CN : Pour parler de questions plus actuelles, quelles sont vos prévisions pour l’avenir ?
MR: Aucune prévision !
CN : Ces dernières semaines nous avons reçu de très mauvaises nouvelles par rapport à l’avenir de l’Ancine [l’agence national du cinéma, l’équivalent du CNC], mais je voulais savoir de vous ce qu’on peut attendre de la production du cinéma brésilien aujourd’hui ?

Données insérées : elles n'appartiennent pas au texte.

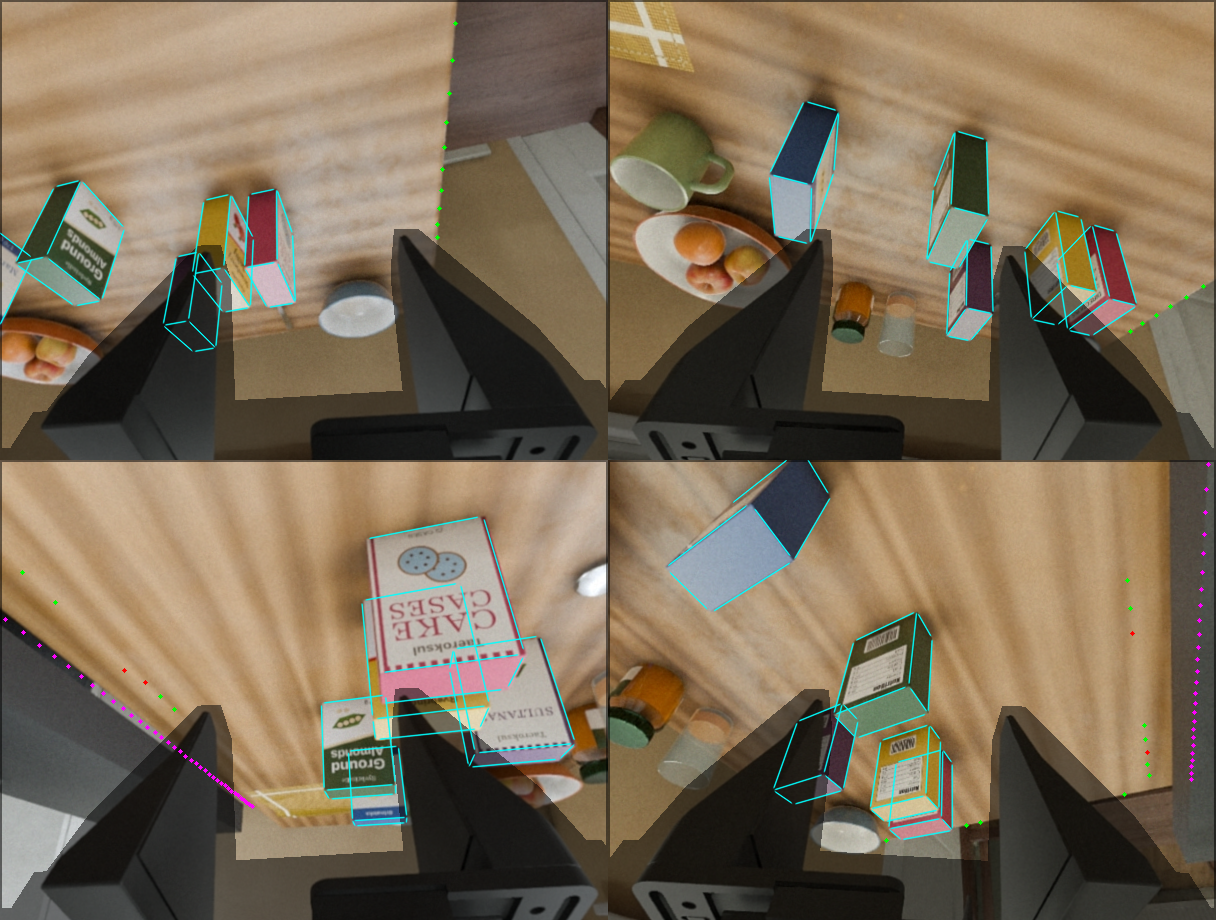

MR: Qu’est-ce qu’on peut attendre ? Du gouvernement de Bolsonaro ? Le pire. Je ne sais pas comment la classe de l’audiovisuel est en train de s’organiser pour empêcher le pire. Personne n’a jamais imaginé qu’il voudrait même démanteler l’Ancine. Il veut censurer. S’il n’arrive pas à la démanteler, et qu’il existe encore des financements pour l’audiovisuel, clairement cela va devenir une industrie pour films de divertissement, films qui n’ont pas une vision critique du gouvernement. Il n’y aura que des films qui sont pour le gouvernement ou qui expriment l’idéologie du libéralisme, l’idéologie évangélique. Tout est très grave. Comme est grave la situation en Amazonie, la situation de l’éducation, du système de sécurité sociale. C’est le chaos total, la destruction. Le Brésil est devenu une colonie américaine. La situation n’est pas bonne. Le système judiciaire est complètement cassé, c’est clair qu’ils n’arrivent pas à résoudre le problème de la corruption endémique. On voit la Vaza Jato [opération concernant les fuites de messages sur l’opération Lava Jato] sans aucune réaction, au contraire, il y a un ministre impliqué dans l’enquête sur lui-même. C’est fou ! Mais ce n’est pas qu’au Brésil. Ici [Brésil] les institutions sont plus fragilisées, mais on a Trump aux États-Unis, Boris Johnson aux Royaume-Uni qui est une personne absolument conservatrice. La situation dans le monde est très inquiétante, surtout en Amérique Latine. C’est l’effondrement du Brésil. Le Brésil s’effondre, l’Amérique du Sud s’effondre. Donc, l’avenir est sombre.